I didn’t know what sort of response I would get, or whether they even knew who I was, but the reaction was really, really positive. Not only did they come back to me, but they said ‘we’re a big fan of your music, thank you for asking us, we’re gonna make music for you’. And the tracks they sent me were really, really good. And so I thought, whoa that’s it. I’m starting a label. If they hadn’t sent me music that was as good as what they did, I probably wouldn’t have started the label. I thought, let’s see what they come up with, and they actually sent me really, really good stuff. Good enough to play everywhere, and I was roadtesting those tracks for a year, because it takes time to start a label. By the time you have the tracks and you decide to do it, you need to find a distributor, you need to find someone to help you with a business plan. So I had time to really play those tracks, and when they did come out it was like ‘bang’, the label started really fast, and every big DJ was playing or charting those first releases. So it was just the best start that I could have imagined.

It’s good to hear about a positive experience, because it’s perhaps not the easiest time to start a label. Maybe the business side of it is a little bit harder than it was ten years go?

Yeah. As a producer, I had worked with a lot of people and labels throughout the late 90s and early 2000s. And I saw how everything dropped around 2005 and 2006, and it was also in my record sales [laughs]. A lot of those labels shut down, and while others continued, the people behind them used to be able to make a living out of those labels, but this was not possible anymore. So I knew that when starting the label that I wasn’t going to make money with it; and I don’t make any money with it, that comes from being a DJ. Some releases do better than others, and you try to find a balance between both, and if you’re lucky then at the end of the year then you won’t have lost any money. But it is hard, and it is something that you do as an investment. But I’m glad I’m doing it, and as long as I don’t lose too much money I’m going to keep on doing it. Maybe one day we’ll reach the point again where we can make a living out of running a label, but we haven’t reached that point yet.

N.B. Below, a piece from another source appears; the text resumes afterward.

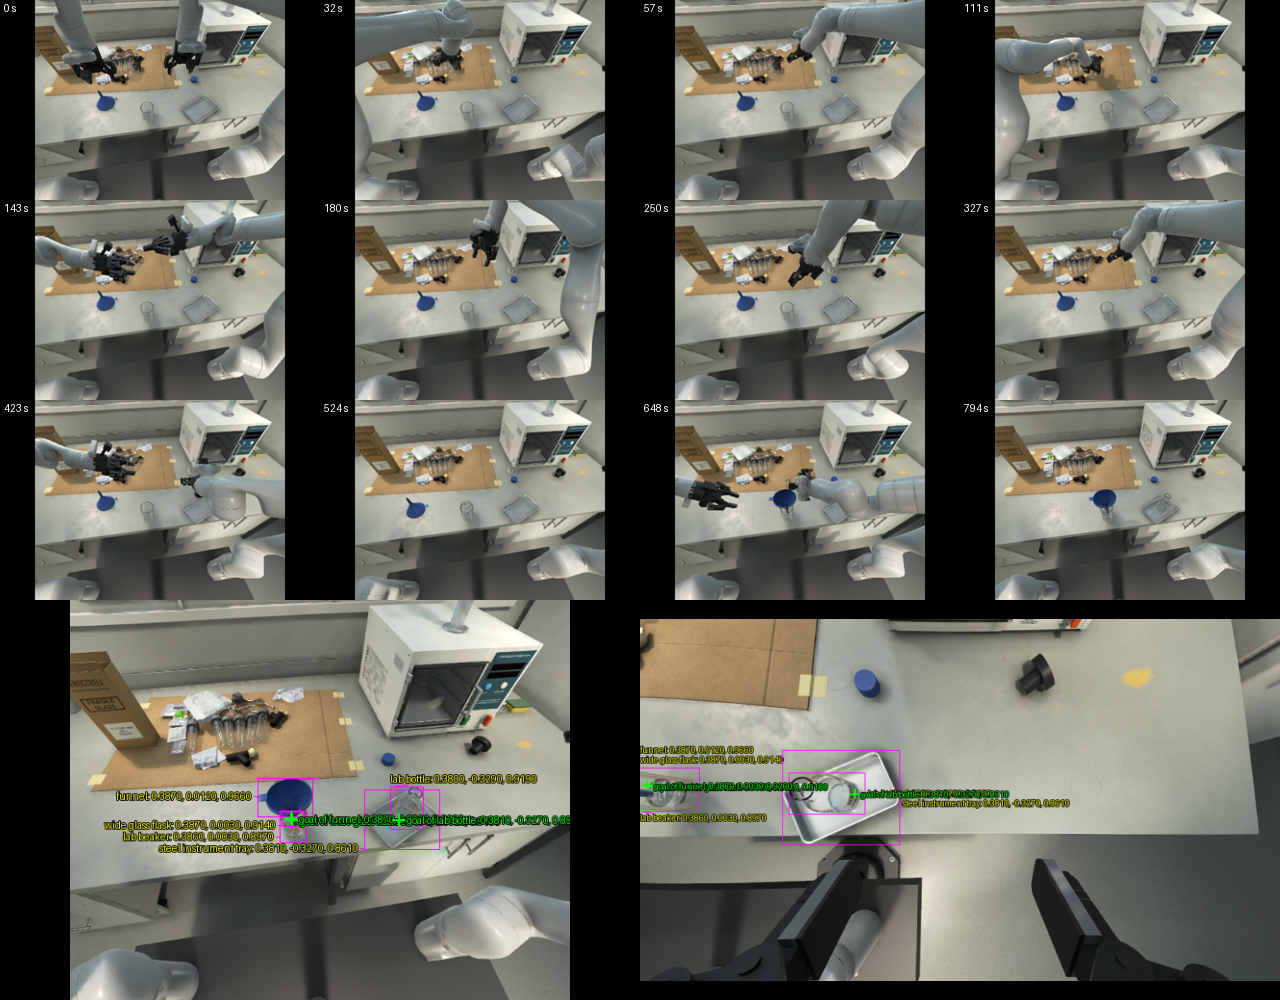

Does it yield returns in other ways?

It’s not something that obligatory for a DJ/producer… But it does participate in making a brand, and it’s another way to express your style as an artist. For me, the music I put out on a label is the same kind of music that I would play or produce myself. So it all comes together. I guess some people who might not necessarily know me or my music, they might discover me through my label. They might think, this guy is putting out some really interesting music that I really like, so if I book him as a DJ, that’s the kind of sound you’re going to hear. So it’s a good way of making an artistic statement. It’s also a great way of bringing together a family of producers; the ones who send me their music also want to have a bit of the Bass Culture image next to their name, and their music is going to feed the quality of the label too, so it’s like an exchange. You don’t do it for the money anymore. I want quality music on the label, and quality artists want to have a label that represents them and their sound in a positive fashion. And that’s how it works.

What were you trying to do with the This is Bass Culture compilation, were you mainly motivated by trying to capture the past four years of the label?

The concept of the compilation actually evolved a little from when we began putting it together. Originally I wanted more of a focus on the past, to kind of finish the first chapter, to really say ‘this is Bass Culture’ and introduce the story of the label to an audience that doesn’t really buy vinyl or singles, though who might be more likely to buy albums or compilations. But in the process of doing this, I realised I wanted to put together a DJ mix that was representative of myself as well. It was not only a Bass Culture compilation; it had to be a D’Julz compilation too. To do that I had to really focus on the sound that I would play today, and make the tracks work really well together to have the best possible flow. So it evolved towards more of an ‘introducing Bass Culture’ concept, and what Bass Culture is today… I chose the tracks that had aged well and are still quite effective today, instead of taking the tracks that were necessarily played or sold the most. They are the tracks that still work best in a DJ set today.

The final product is a mix of some tracks that are four years old, some that are three years old, some that are six months old, and some that are not released yet. So it was a good exercise. Not an easy one, because there are a lot of different elements that you want to put into one hour, and a lot of different types of music from the label that you want to represent, there’s been more than 35 releases now. Some releases were classic deep house, some were more towards techno, and some were big dancefloor weapons. I have to try and fit all of that in, and it needed to have progression too, so I did my best to combine all of those elements together in the best possible way in terms of flow. But it’s great to see that the label is aging well, and some of the music released four years ago sounds as fresh today as it did back then.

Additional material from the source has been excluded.